*I orignally wrote this for a Graduate Discussion assignment about Work/Life Balance and got carried away…*
My approach to Work/Life balance is simple: Take a systems perspective. By this I mean people should design a system in which balance in built into your schedule so that it not something that needs to be consciously performed. My primary strategies for maintaining balance fall into the following categories: scheduling, routines, rewards, boundaries. I like to think of this approach as the “Triple Redundancy” because if scheduling fails you can always rely on the other pieces of the system.
Recently I’ve begun preparing a weekly schedule in which I assign time slots in hour-long increments to all of my activities. The rigid items typically get inputted first so things like class, office hours, internship hours, morning routine. Secondly I look for spaces with the gaps to fill with miscellaneous activities I enjoy: Creative writing time, laundry, podcast, going for a walk. I find that adding fun things onto my schedule helps me treat them as a priority.
About nine months ago I began experimenting with a daily morning routine. A morning routine is a deliberate and habitual set of activities that an individual performs everyday. Creating and sticking to a morning routine has been beneficial for me because it gives me a sense of stability in a otherwise chaotic day. For those interested my routine looks like this:
Wake up 6am
Gym 1 hour
Shower 12 minutes
Meditation 10-20 minutes
Breakfast 25 minutes
Experience shows that my routine typically lasts around 2 hours so I never schedule anything to interfere with the first 2 hours of my day.
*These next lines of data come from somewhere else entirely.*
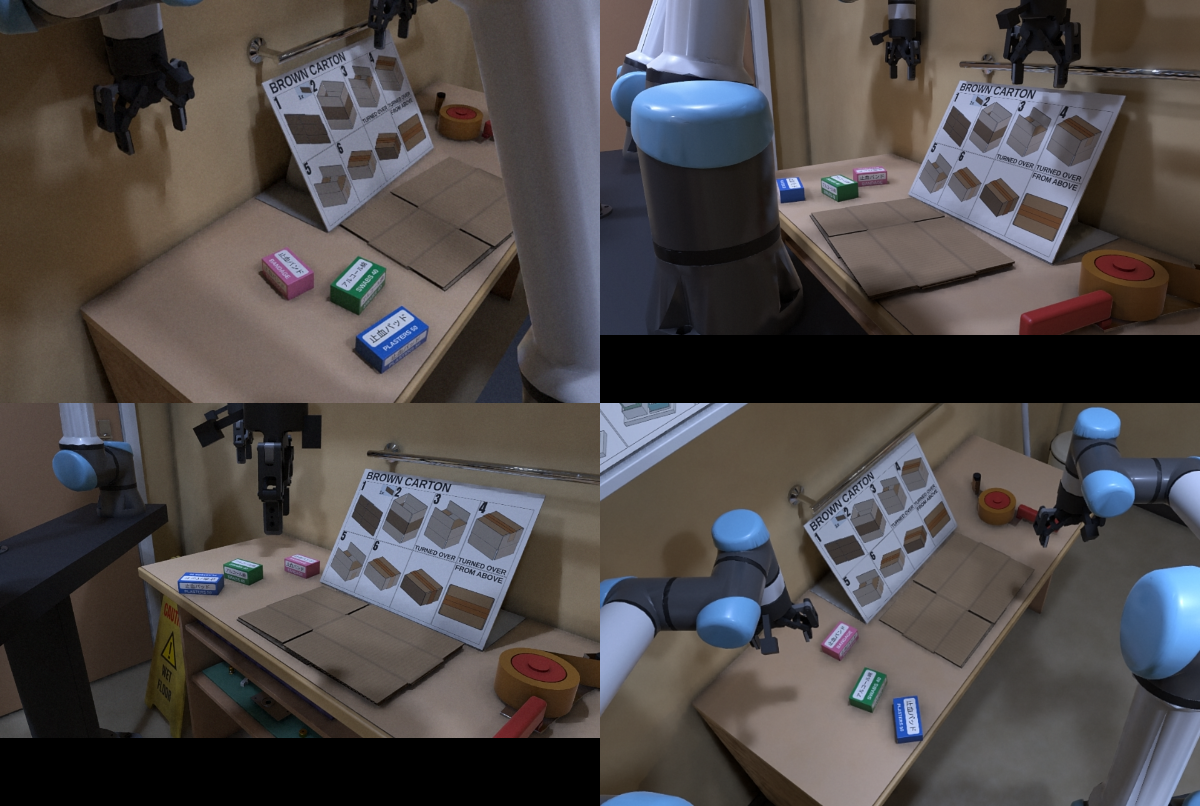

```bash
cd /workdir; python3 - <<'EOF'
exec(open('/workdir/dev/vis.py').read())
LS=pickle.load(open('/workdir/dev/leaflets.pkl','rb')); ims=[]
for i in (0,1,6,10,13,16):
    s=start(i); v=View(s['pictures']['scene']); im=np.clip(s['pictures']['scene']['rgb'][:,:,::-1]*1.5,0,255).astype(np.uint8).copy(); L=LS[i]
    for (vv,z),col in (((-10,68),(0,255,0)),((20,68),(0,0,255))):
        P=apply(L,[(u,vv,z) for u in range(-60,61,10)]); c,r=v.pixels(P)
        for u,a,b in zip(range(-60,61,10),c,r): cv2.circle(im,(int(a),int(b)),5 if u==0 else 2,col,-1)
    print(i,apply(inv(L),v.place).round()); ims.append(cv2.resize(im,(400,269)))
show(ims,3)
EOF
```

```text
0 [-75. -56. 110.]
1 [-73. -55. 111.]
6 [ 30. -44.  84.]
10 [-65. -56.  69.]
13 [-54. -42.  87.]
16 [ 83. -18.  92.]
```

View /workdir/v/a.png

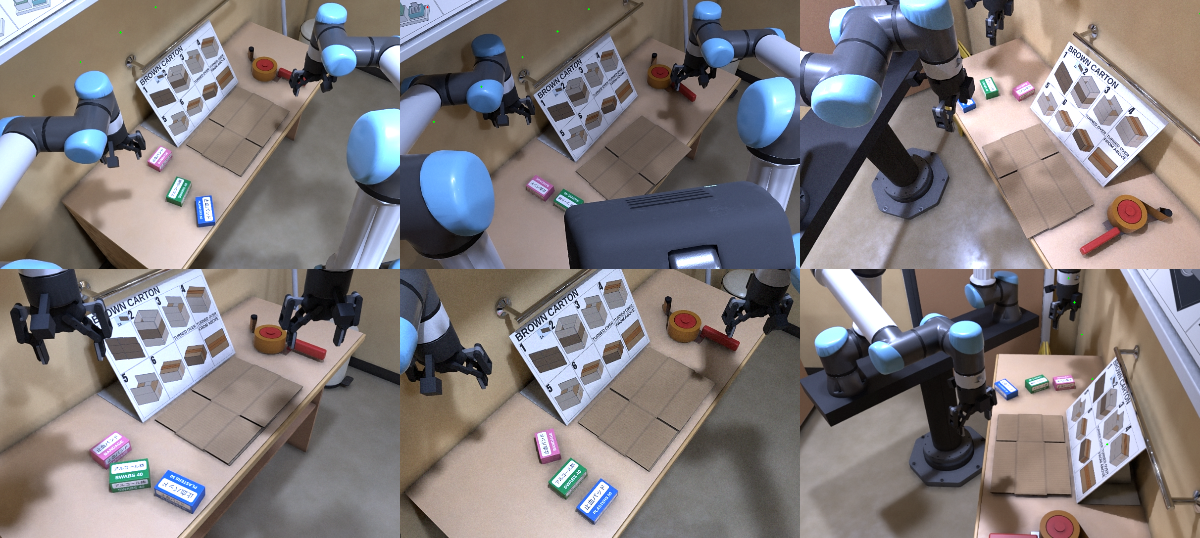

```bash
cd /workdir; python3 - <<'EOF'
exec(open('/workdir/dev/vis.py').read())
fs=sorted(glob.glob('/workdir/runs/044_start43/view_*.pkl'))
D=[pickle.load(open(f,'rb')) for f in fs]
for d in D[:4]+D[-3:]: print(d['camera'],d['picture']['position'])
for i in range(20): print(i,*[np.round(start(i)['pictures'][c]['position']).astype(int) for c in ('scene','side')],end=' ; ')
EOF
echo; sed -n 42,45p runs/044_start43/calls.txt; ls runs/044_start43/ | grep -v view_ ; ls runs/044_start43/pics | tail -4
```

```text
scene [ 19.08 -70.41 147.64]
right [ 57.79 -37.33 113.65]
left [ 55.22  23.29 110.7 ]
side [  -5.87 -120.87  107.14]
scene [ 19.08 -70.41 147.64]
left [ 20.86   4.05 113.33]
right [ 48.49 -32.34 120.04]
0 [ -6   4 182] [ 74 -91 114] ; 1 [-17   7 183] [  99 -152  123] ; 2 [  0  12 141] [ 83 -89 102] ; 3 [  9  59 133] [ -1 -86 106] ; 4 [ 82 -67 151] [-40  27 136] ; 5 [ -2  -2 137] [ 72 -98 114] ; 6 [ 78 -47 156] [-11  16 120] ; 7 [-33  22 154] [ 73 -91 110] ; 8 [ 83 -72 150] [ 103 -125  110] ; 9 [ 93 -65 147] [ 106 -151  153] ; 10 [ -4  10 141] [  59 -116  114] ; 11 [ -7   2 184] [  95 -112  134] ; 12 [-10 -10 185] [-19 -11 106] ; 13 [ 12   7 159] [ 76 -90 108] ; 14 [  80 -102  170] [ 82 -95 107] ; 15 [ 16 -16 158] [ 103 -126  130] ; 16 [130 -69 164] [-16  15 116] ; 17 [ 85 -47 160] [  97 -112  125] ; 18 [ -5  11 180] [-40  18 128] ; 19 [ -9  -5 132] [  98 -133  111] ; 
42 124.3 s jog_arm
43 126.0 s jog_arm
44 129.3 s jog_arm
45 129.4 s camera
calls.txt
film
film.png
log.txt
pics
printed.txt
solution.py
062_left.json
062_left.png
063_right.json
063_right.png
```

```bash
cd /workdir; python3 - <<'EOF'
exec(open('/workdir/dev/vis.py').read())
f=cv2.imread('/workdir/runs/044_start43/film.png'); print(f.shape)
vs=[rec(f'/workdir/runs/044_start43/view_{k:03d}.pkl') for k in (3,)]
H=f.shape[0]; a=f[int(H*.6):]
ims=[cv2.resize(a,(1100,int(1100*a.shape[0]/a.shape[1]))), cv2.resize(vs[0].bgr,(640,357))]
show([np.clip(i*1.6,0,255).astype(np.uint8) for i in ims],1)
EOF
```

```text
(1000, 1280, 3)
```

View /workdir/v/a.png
Another tactic I exploit to maintain work life balance is a personal Rewards system. I have a mental contract with myself that if I perform certain activities I am allowed a very specific reward. One that has helped me get healthier is very straight forward: If I exercise during my morning routine, I am allowed to shower that day. Otherwise I am not allowed to shower. I LOVE taking showers so if I get lazy and miss the gym the punishment is I am not allowed to shower that day. I find the technique to be powerful, I typically do not go longer than 2 days without showering/exercising. Another experiment I’ve been running involves using visual rewards to reinforce behavior. For those interested look up “The Paper-Clip Strategy” and the “The Seinfeld Strategy”. These strategies are good for creating long term habit formation.
Lastly to maintain work life balance I have refined a clear set of boundaries around how I use my technology. Essentially a list of rules of engagement for my smartphone here are some for example:
- No smartphone allowed in bedroom during bedtime
- No checking email before my morning routine
- No checking phone while I am driving
- No distracting social media apps allowed on my smartphone
I have also disabled most of the notification noises and alerts on my phone (with the exception of the default text message app).